Information on Duragesic (fentanyl transdermal patch): www.rxlist.com/cgi/generic/fentanyl.htm
Information on acetaminophen: www.nlm.nih.gov/medlineplus/druginfo/meds/a681004.html
Information on zolmitriptan (Zomig): www.zomig.com/index.aspx?ce5set
RJ, a 79-year-old man, underwent abdominal surgery for resection of his colon. His physician prescribed morphine 10 mg every 3 to 4 hours PRN after the surgery. RJ did not ask for “pain medication,” because he worried he might become addicted. A day after the surgery, his nurse noted that he was restless and grimaced whenever he moved in bed. He refused to breathe deeply or cough when instructed to do so. The nurse compared RJ's vital signs to his baseline findings and noted an increased pulse rate and a drop in systolic blood pressure of 6 mm Hg.
1. Should the nurse give morphine? Explain your answer.
2. What would your reaction be to RJ in regard to his restlessness, grimacing, and refusal to deep breathe and cough?
3. What is the significance of the change in vital signs?
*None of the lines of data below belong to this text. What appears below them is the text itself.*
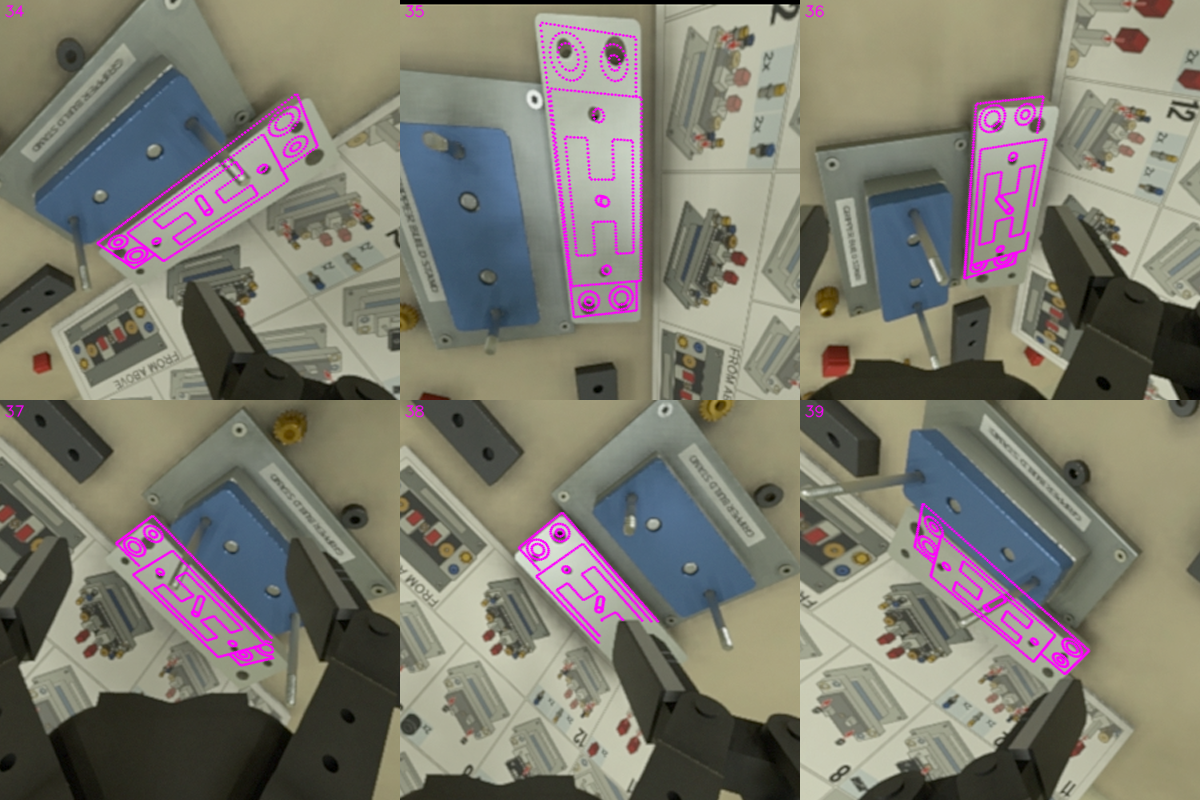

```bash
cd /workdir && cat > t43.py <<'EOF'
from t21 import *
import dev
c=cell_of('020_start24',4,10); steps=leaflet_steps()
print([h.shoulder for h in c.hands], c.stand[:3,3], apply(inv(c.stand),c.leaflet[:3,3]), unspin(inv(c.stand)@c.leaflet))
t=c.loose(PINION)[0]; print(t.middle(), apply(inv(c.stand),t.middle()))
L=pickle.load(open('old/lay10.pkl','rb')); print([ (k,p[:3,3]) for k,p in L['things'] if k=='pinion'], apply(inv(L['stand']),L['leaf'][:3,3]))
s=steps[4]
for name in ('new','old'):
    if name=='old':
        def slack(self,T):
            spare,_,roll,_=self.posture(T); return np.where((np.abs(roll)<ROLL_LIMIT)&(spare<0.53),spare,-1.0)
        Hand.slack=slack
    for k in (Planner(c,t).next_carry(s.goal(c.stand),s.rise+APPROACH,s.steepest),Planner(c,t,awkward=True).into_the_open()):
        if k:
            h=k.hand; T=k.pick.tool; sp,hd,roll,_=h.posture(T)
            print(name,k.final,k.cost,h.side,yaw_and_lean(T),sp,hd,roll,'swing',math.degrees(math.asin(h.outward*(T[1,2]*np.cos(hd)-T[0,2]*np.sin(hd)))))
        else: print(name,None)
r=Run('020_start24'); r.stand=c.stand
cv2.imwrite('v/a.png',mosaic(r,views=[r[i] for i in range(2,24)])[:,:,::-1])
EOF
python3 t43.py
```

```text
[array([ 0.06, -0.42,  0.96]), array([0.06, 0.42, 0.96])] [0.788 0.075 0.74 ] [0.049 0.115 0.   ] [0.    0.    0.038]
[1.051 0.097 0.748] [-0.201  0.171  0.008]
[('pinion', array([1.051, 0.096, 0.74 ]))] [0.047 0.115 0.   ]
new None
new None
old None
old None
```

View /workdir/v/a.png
4. What classic side effects of opioid analgesics should the nurse assess?
5. What are some possible nonpharmacologic measures that might be helpful in alleviating RJ's pain?
The second postoperative day, RJ began asking for morphine every 3 hours. On the fifth day, the physician discontinued RJ's morphine and prescribed acetaminophen with codeine.
6. Why was the opioid analgesic order changed?
7. RJ does not want to ambulate. What is an appropriate nursing response?